AI could solve world hunger, he claims. It could turn the tide on climate change. And it could transform the economies of most developing countries; Amodei believes AI can bring sub-Saharan Africa's per capita GDP ($1,701 in 2022) to China's per capita GDP ($12,720 in 2022) in 5-10 years.

These are daring statements, although they’re probably familiar to anyone who has listened to supporters of the “Singularity” movement, which expects similar results. To Amodei's credit, he recognizes that such developments would require “tremendous efforts in global health, philanthropy, (and) political advocacy,” which he believes will occur since it is on the planet's best economic interest.

That would represent a dramatic shift in human behavior on this case, considering that humans have shown time and time again that their primary interest is what advantages them within the short term. (Deforestation is only one example amongst hundreds.) It's also price noting that lots of the staff accountable for labeling the info sets used to coach the AI ​​are paid well below minimum wage, while their employers capitalize on the outcomes to the tune of several tens of thousands and thousands – or a whole lot of thousands and thousands – harvest.

Amodei briefly addresses the risks of AI to civil society and suggests that a coalition of democracies secure the AI ​​supply chain and block adversaries in search of to make use of AI for harmful purposes from the technique of powerful AI production (semiconductors, etc.). keeps away. In the identical breath, he suggests that in the suitable hands, AI could possibly be used to “undermine repressive governments” and even reduce bias within the legal system. (AI has historically heightened prejudices within the legal system.)

“A very mature and successful implementation of AI has the potential to scale back bias and be fairer for everybody,” writes Amodei.

So if AI takes over every task conceivable and does it higher and faster, isn't that economically failing humans? Amodei admits that that is the case and that at this point society must have conversations about “how the economy must be organized.”

But he offers no solution.

“People desire a sense of feat, even a way of competition, and in a post-AI world it is going to be entirely possible to spend years dedicated to a really difficult task with a fancy strategy, very similar to people do today do after they start. “They research projects, attempt to turn out to be Hollywood actors or start firms,” he writes. “The undeniable fact that (a) an AI somewhere could in principle do that task higher and (b) this task is not any longer an economically worthwhile element of a worldwide economy doesn’t appear to be very vital to me.”

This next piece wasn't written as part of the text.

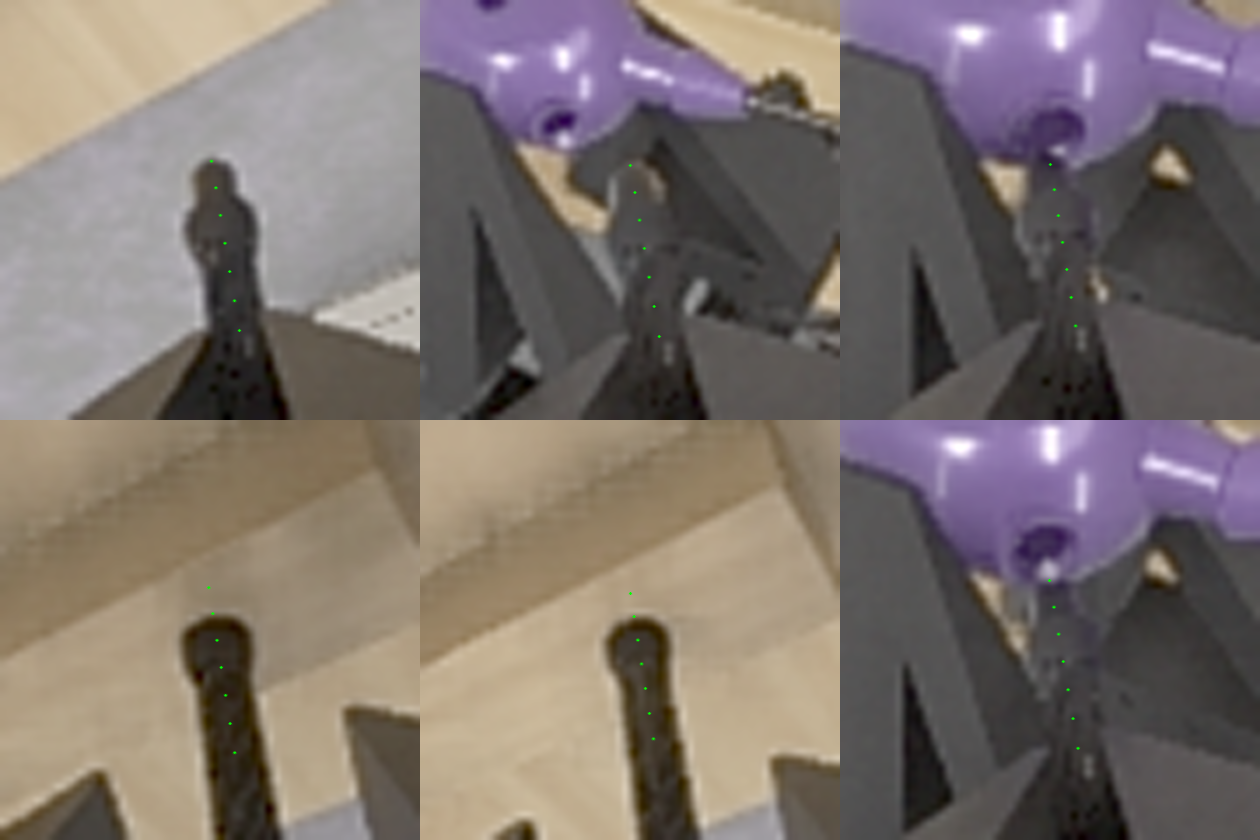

Finally, Amodei argues that AI is merely a technological accelerator – that humans naturally gravitate toward “the rule of law, democracy and enlightenment values.” However, he ignores the various costs that AI brings with it. AI is predicted to have – and already is – having a big impact on the environment. And it creates inequality. Nobel Prize-winning economist Joseph Stiglitz and others have done it noted The work disruptions brought on by AI could further concentrate wealth within the hands of corporations and leave staff more powerless than ever before.

Anthropic is one in every of these firms, as much as Amodei doesn't wish to admit it. After all, Anthropic is a business – one allegedly price nearly $40 billion. And those that profit from its AI technology are, by and enormous, firms whose sole responsibility is to extend returns for his or her shareholders, not to enhance humanity.

A cynic might actually query the timing of the essay, considering that Anthropic is reportedly within the strategy of raising billions of dollars in enterprise funds. OpenAI CEO Sam Altman released a similarly technopotimistic manifesto shortly before OpenAI closed a $6.5 billion funding round. Maybe it's a coincidence.

On the opposite hand, Amodei isn’t a philanthropist. Like every CEO, he has a product to present. It's simply that his product will “save the world” – and those that think otherwise risk being left behind. At least that's what he would have you think.